ワンルーム投資と一棟アパート経営の違いをわかりやすく解説。区分所有の経験がある方ほど知っておきたい、次の一手の考え方
はじめに
区分所有のワンルームマンションをすでに持っている方ほど、次に何を選ぶべきかで悩みやすくなります。
節税や生命保険代わりという文脈で始めた投資が、気づけば「手残りが思ったより増えない」「資産として広がりが出にくい」「次の一手が見えにくい」という壁にぶつかるからです。
いまの京阪神、とくに大阪は、万博やIR、主要駅周辺の再開発が重なり、不動産市場の前提が大きく変わっています。こうした局面では、ワンルームを持ち続けること自体が悪いのではなく、区分所有のままでよいのか、一棟経営へ移る合理性があるのかを整理する必要があります。
このコラムでは、ワンルーム投資と一棟アパート経営の違いを、感覚ではなく構造で整理します。
ポイント
- ワンルーム投資と一棟経営は何が根本的に違うのか
- 京阪神では、なぜ一棟経営への視点転換が起きやすいのか
- 区分所有の経験者が見落としやすい論点は何か
- 収益性、資産性、融資、出口はどう変わるのか
- 次の一手を考える前に、何を確認すべきか

なぜ重要?
区分と一棟は、同じ不動産投資に見えても、収益の作り方も、資産の残り方も、経営の重さも違うからです。
ポイント
ワンルームは「一室を持つ投資」、一棟は「建物全体を回す経営」。ここを混同しないことが出発点です。
ワンルーム投資と一棟アパート経営は、何が違うのか
最も大きな違いは、所有の単位です。
ワンルーム投資は、建物全体のうち一室だけを区分所有します。
一棟アパート経営は、土地と建物をまとめて所有し、複数戸を一体として運営します。
この違いは、単なる規模の差ではありません。
どこで利益を出すのか、どこでリスクを吸収するのか、将来どんな形で資産を残せるのか、その前提そのものを変えます。
ワンルーム投資は、始めやすく、流動性も高い一方で、収益の絶対額は小さくなりやすい。
一棟アパート経営は、初期投資も大きく、運営の意思決定も増えますが、家賃収入の総額、土地保有、節税余地、担保余力まで含めて、資産形成の設計が変わります。

なぜ重要?
規模が大きいから一棟が上位、という話ではありません。

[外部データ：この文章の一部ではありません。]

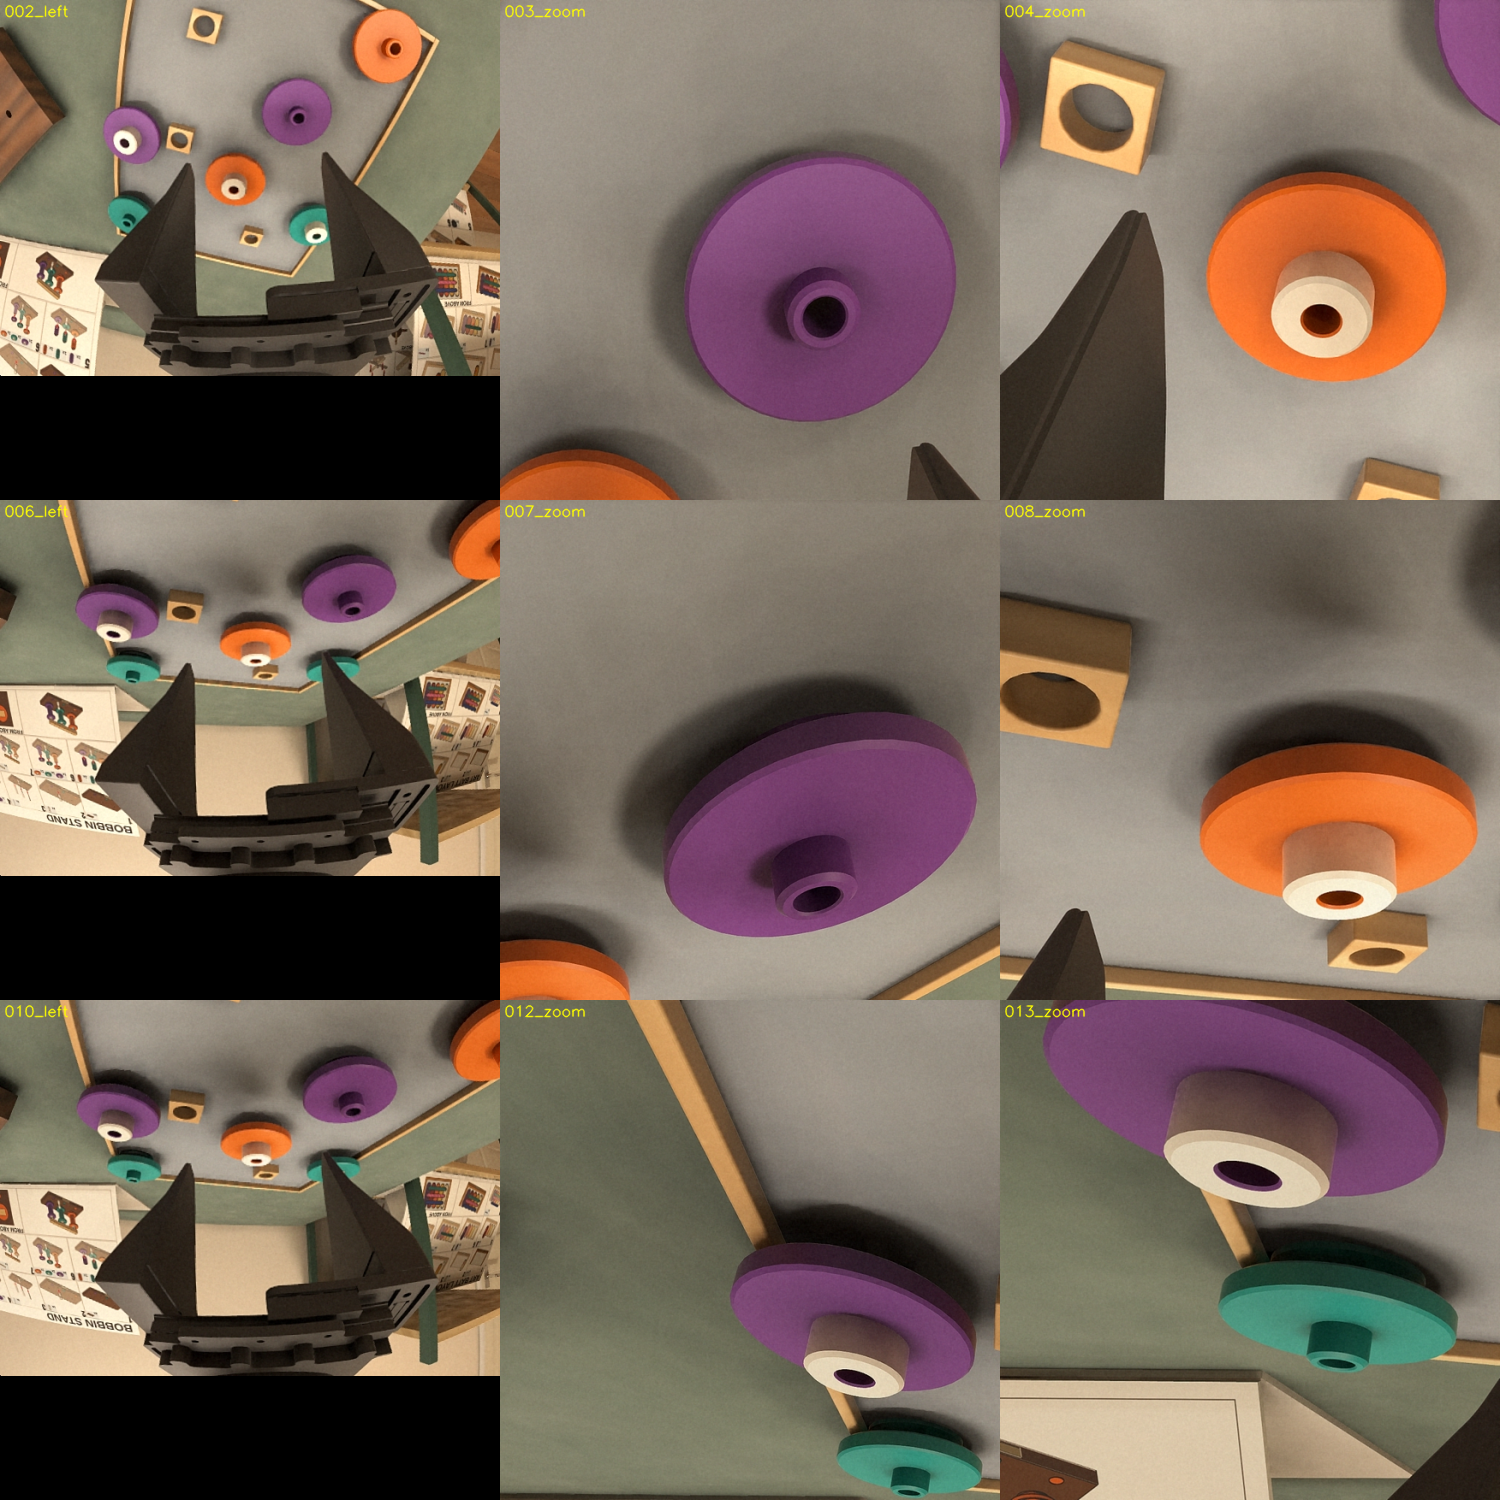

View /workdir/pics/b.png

投資の目的によって向き不向きが変わるからです。
ポイント
区分と一棟は、同じ種目の上級・初級ではなく、別の競技として見た方が理解しやすくなります。
京阪神、とくに大阪では、なぜ一棟経営が現実的な選択肢になりやすいのか
大阪を中心とする京阪神エリアは、いま数十年単位の都市再編の渦中にあります。
万博、IR、夢洲周辺のインフラ整備、うめきた2期、主要駅周辺の再開発。こうした変化は、ワンルーム投資家にとっても無関係ではありません。

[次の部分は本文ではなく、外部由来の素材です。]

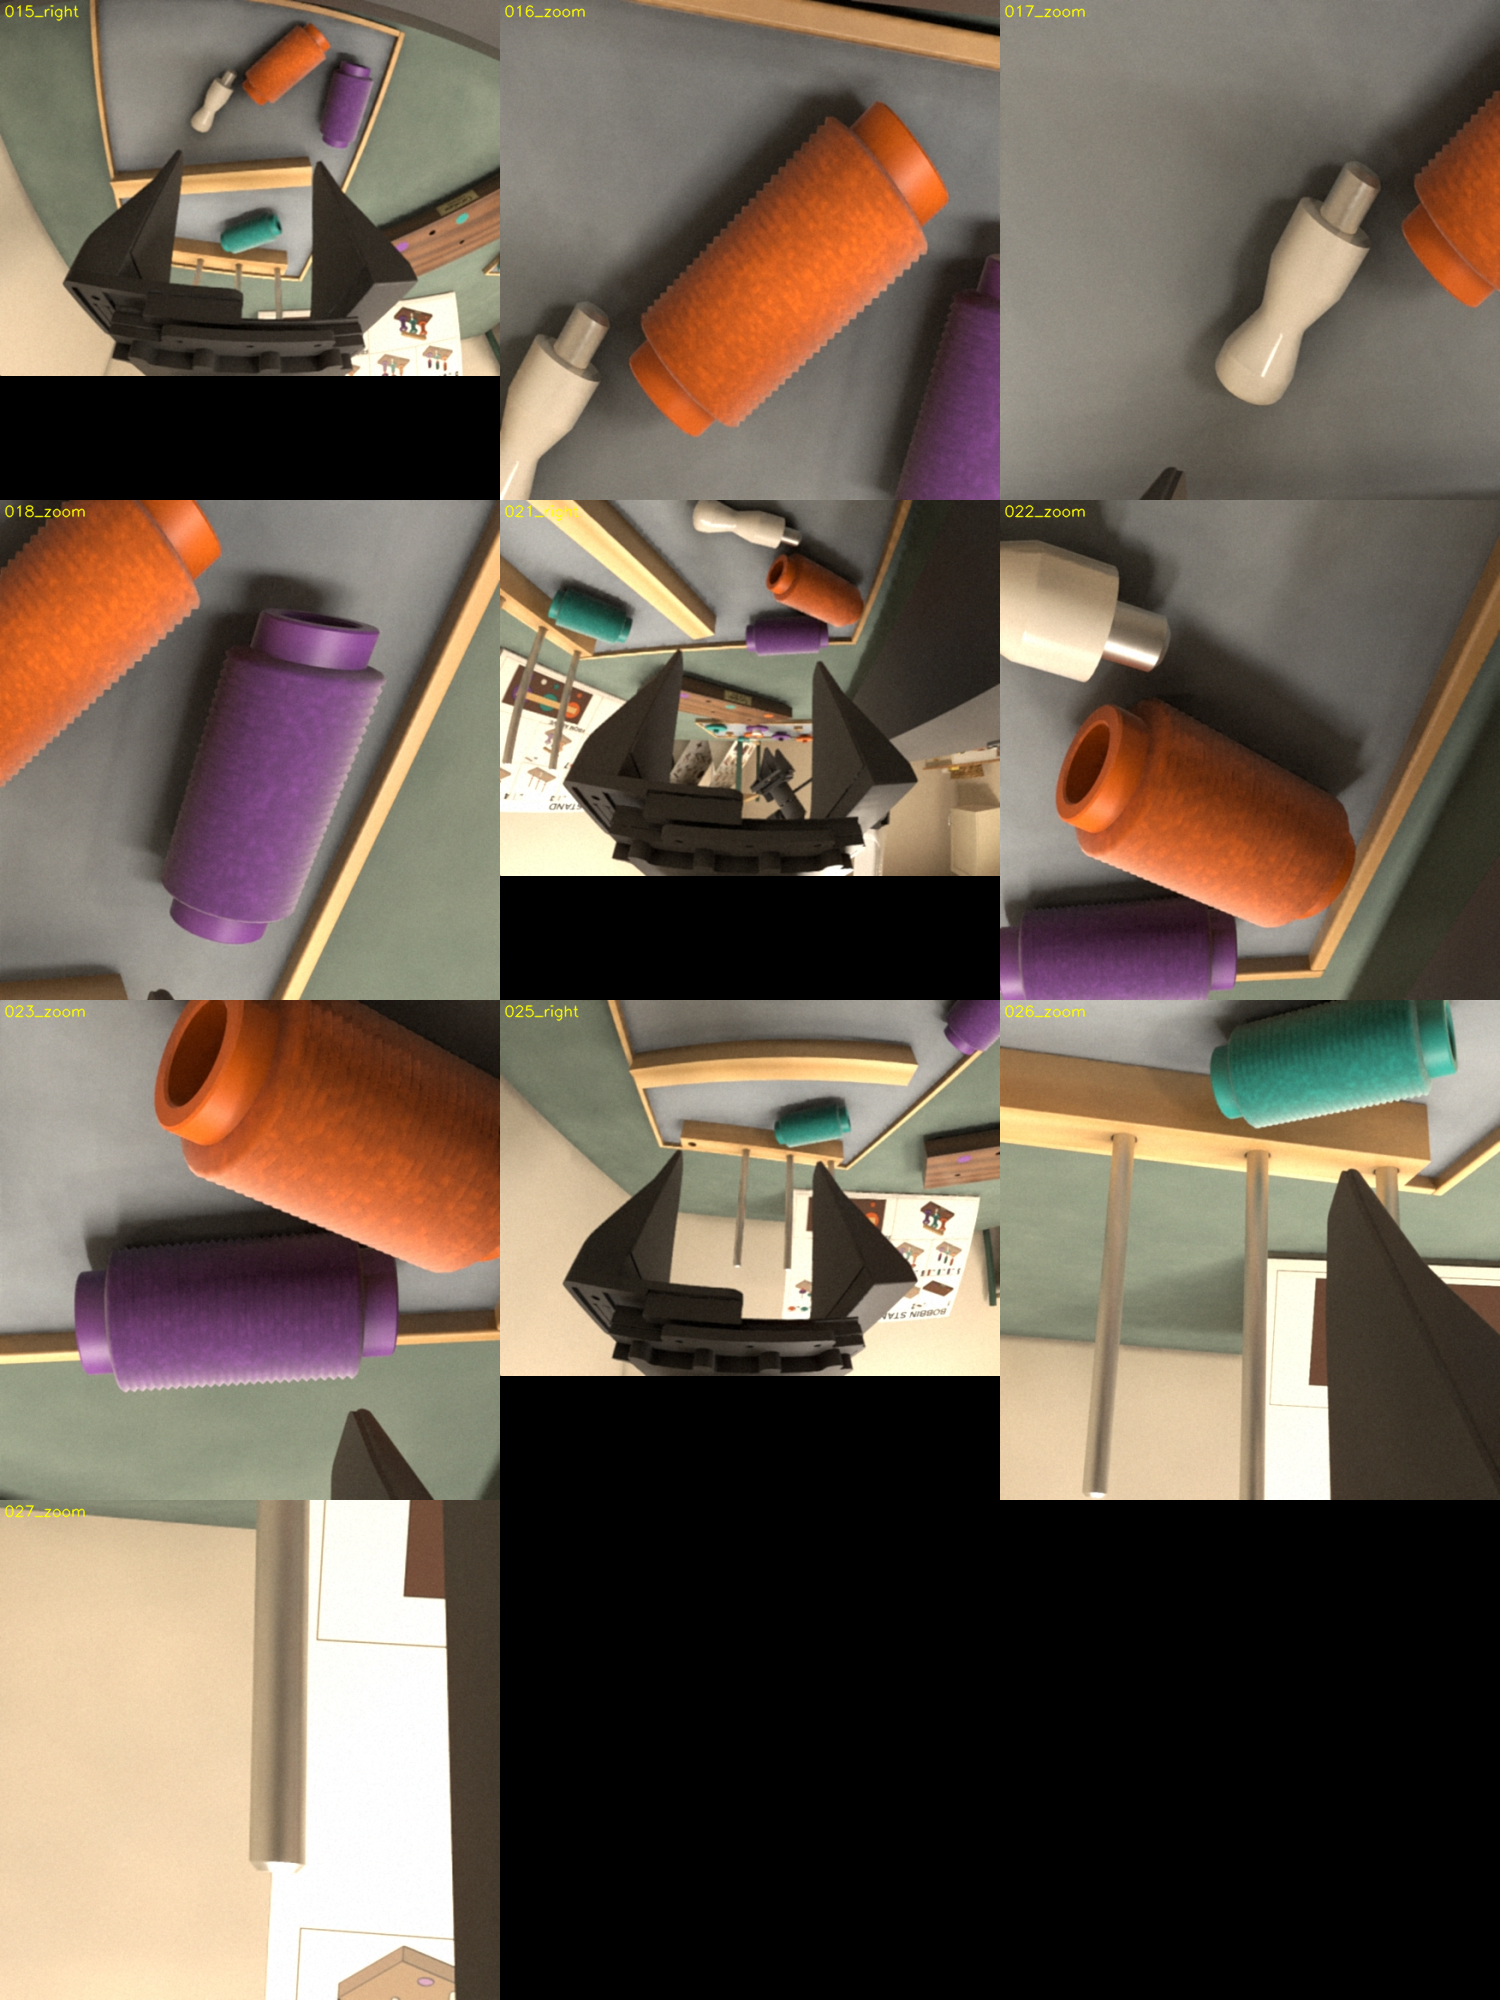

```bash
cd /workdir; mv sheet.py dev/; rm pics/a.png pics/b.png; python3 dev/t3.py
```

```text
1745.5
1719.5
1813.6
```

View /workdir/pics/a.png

区分所有のワンルームは、こうした地価上昇の恩恵を受けることはできます。
ただし、土地の持分は小さく、資産価値の多くを建物部分に依存します。建物は経年で減価するため、再開発の熱量が強い市場ほど、区分所有では取り込みきれない価値が出やすいとも言えます。

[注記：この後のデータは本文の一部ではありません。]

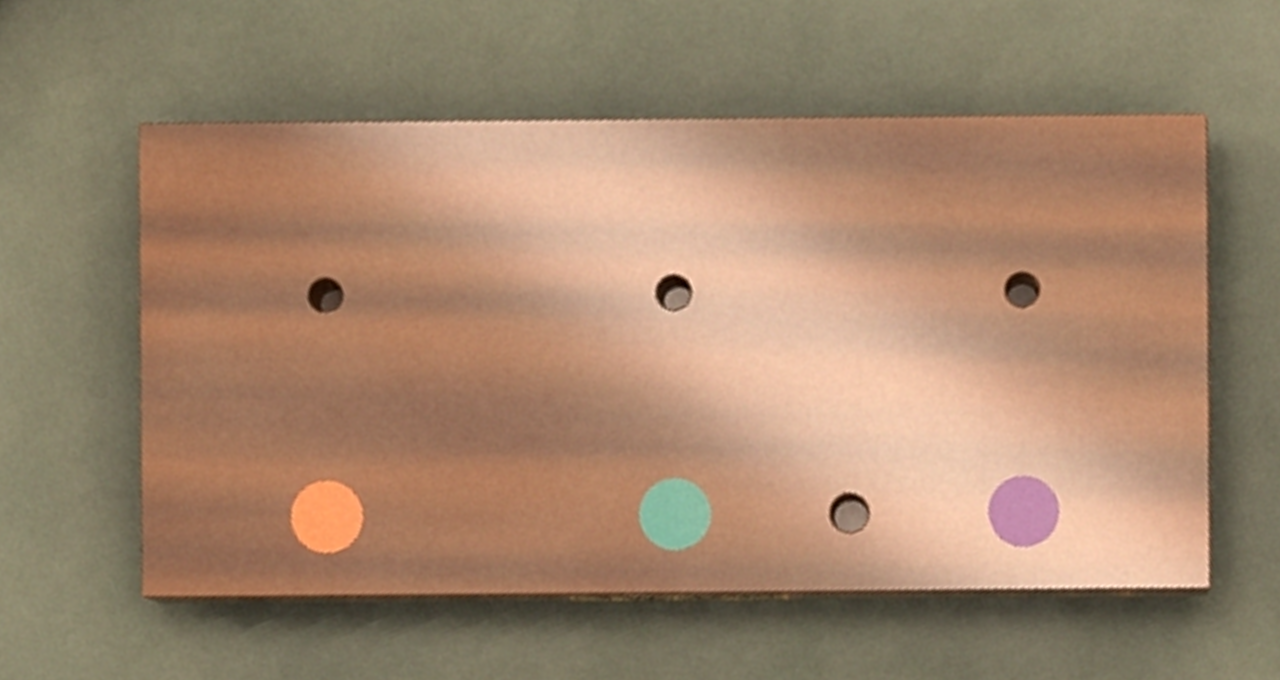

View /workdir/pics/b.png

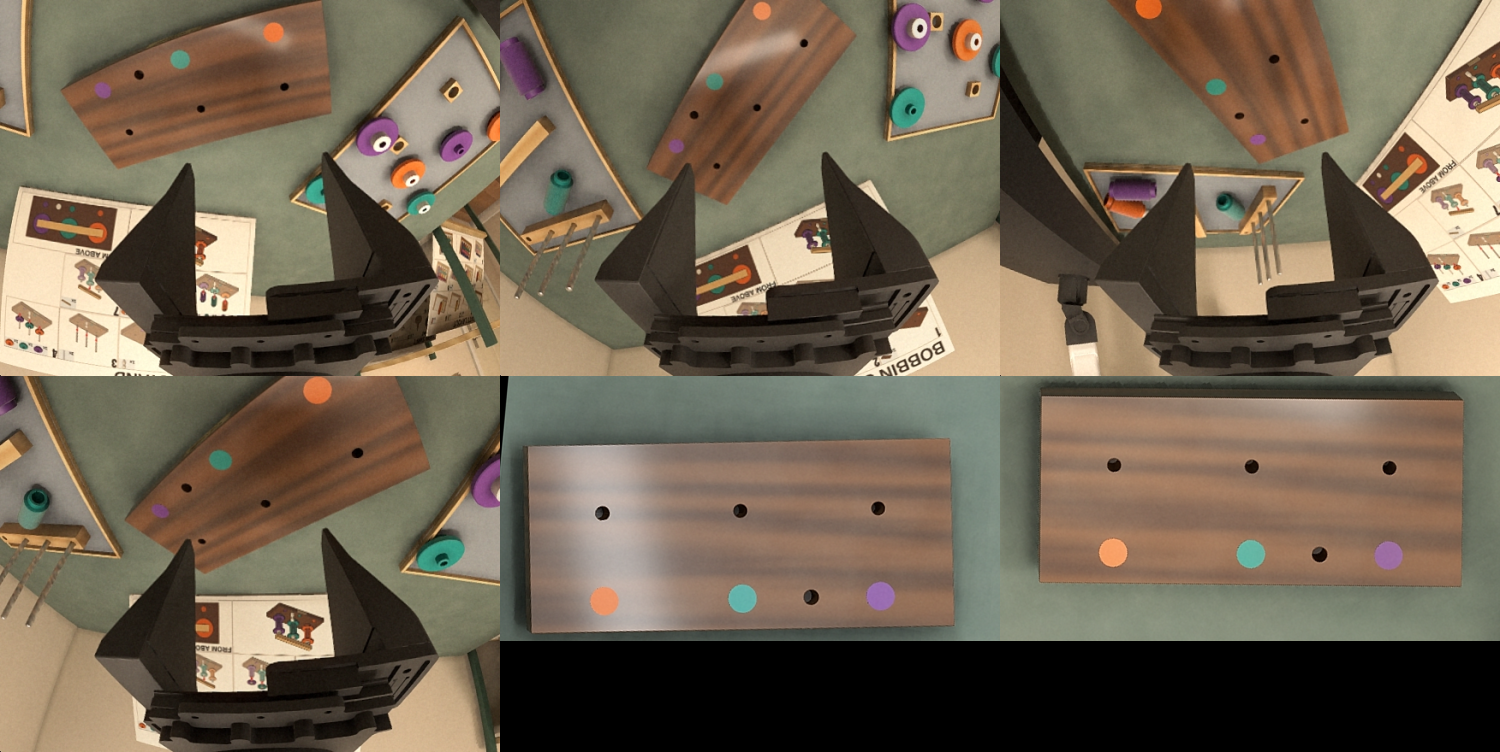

一棟物件は、土地そのものを持てるため、再開発やインフラ整備による土地価値の上昇を取り込みやすい。さらに、京阪神では地方銀行や信用金庫が一棟投資に比較的理解を示しやすく、区分所有の実績を持つ投資家にとって、次の融資戦略を組みやすい土壌があります。

なぜ重要?
市場が大きく動く局面では、一室だけの保有より、土地を含めた経営の方が変化を資産価値に変えやすいからです。
ポイント
大阪の再開発局面は、「区分を持つ」より「一棟を持つ」方が合理的になる場面を生みやすい市場です。
構造的な違い①積算評価と資産の残り方が違う
ワンルーム投資と一棟経営を分ける核心は、積算評価の構造です。
区分所有では、建物全体の敷地に対する土地持分がごく小さくなります。
そのため、資産価値の多くは建物部分に依存しやすい。建物は法定耐用年数に従って減価していくため、経年とともに積算価値が目減りしやすくなります。
一方、一棟物件では土地をまるごと所有します。
建物が古くなっても、土地の価値は残ります。さらに、建て替え、更地売却、別用途への転換といった選択肢も持てるため、資産が「ゼロに近づく形」で減っていくのではなく、使い方を変えながら残りやすい構造です。
なぜ重要?
投資は毎月の家賃だけでなく、最後に何が残るかで評価が変わるからです。
ポイント
ワンルームは「一室の収益」、一棟は「土地を含めた資産形成」。この違いが長期で効いてきます。
構造的な違い②空室リスクの受け方が違う
ワンルーム投資は、一室が空けば収入がゼロになります。
管理費や修繕積立金、ローン返済がある中で、空室がそのまま持ち出しになります。
一棟アパート経営は、複数戸で空室リスクを分散できます。
たとえば10戸のうち1戸が空室でも、稼働率は90%です。もちろん空室は痛いですが、経営全体が即停止するわけではありません。
ここが、区分と一棟の大きな違いです。
ワンルームは「全か無か」の性質が強い。
一棟は「全体でならして回す」性質が強い。
この違いが、キャッシュフローの安定性を大きく左右します。

なぜ重要?
区分所有の経験者ほど、空室を「一気に収入が止まるもの」として見ています。
一棟はそこが違い、統計的な分散が効くのです。
ポイント
一棟経営の強みは、利回りの高さだけでなく、空室が起きても経営が止まりにくいことにあります。
構造的な違い③収益性は「利回り」と「絶対額」の両方で差が出る
関西圏の市場データでは、区分マンションの平均価格は1,836万円、表面利回りは6.88%。
一棟アパートは平均価格7,647万円、表面利回りは8.94%という整理があります。
ここで注目すべきなのは、一棟アパートが区分よりも2ポイント以上高い利回り水準を持っている点です。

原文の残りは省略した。